In a round about way through a tractor deal, I came across this
factual gruesome story and it came to me this Mr. Winslow (teller
of the story) is ‘The Other Boy’, the eyewitness of the
bygone tragedy.

Mr. Harry Winslow, born June 8, 1876, is very much alive at this
time and living on a farm run by two sons, near the town of
Webster, Wisconsin. His boyhood was spent about 8 miles south of
Zumbro Falls, Minnesota, where he experienced a cold chill
he’ll never forget.
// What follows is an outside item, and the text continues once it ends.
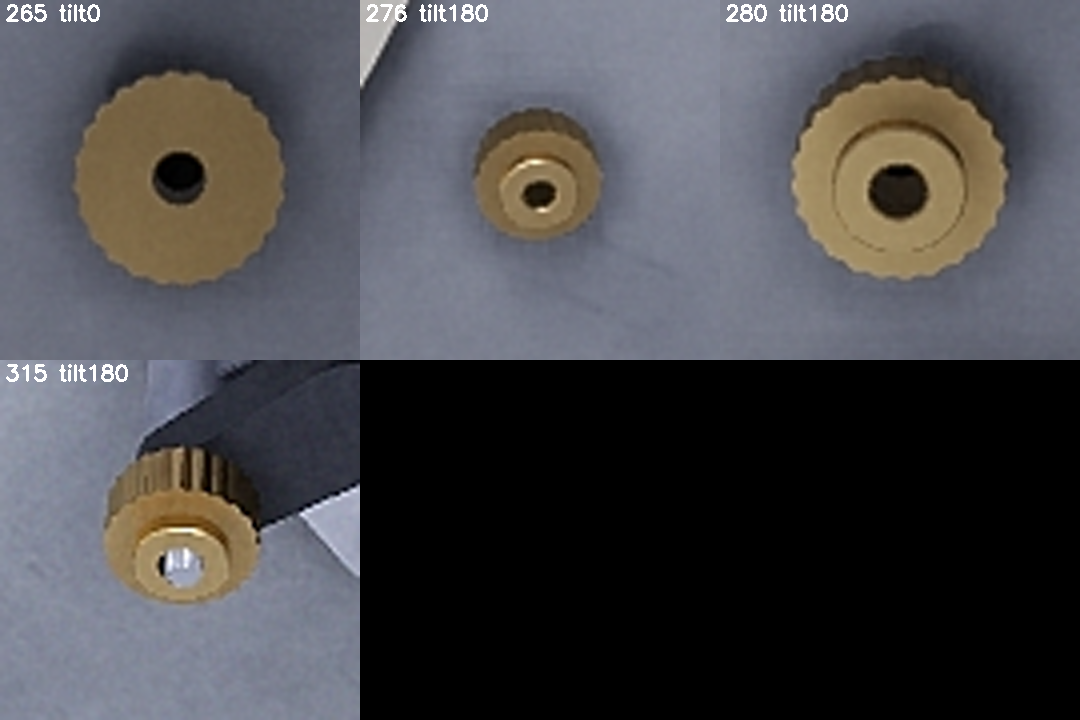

Seems at age 11 he was obligated to do his
part with the dozen or more other men to get the threshing done.
There he was cutting bands for the hand fed thresher a Case 36′
agitator, machine powered by the tumbling rod from a six-team horse
sweep. Harry to the right and another boy to the left and a certain
bard-boiled Nelson between, rolling in the sheaves. His environment
was enough to keep any boy on edge. Somehow it happened! The boy to
the left cut Nelson’s hand. In a furious stupor he grabbed the
boy and rammed him head first into the cylinder fairly pulping the
boy’s skull. In a split second the teamsters slammed on the
brake and Harry leaped off in fear. The rest of the crew were now
closing in on Nelson. They were self-aroused judge and jury and now
no mercy in their hearts. Uncoupling the tumble rod they soon set
up a Jin Pole against the thresher and in a short time Nelson was
hung. Nevertheless, as Winslow recalls it, Nelson had a son of 4 or
5 years old and in sympathy with his widow the neighborhood took up
a collection for her amounting to one thousand dollars.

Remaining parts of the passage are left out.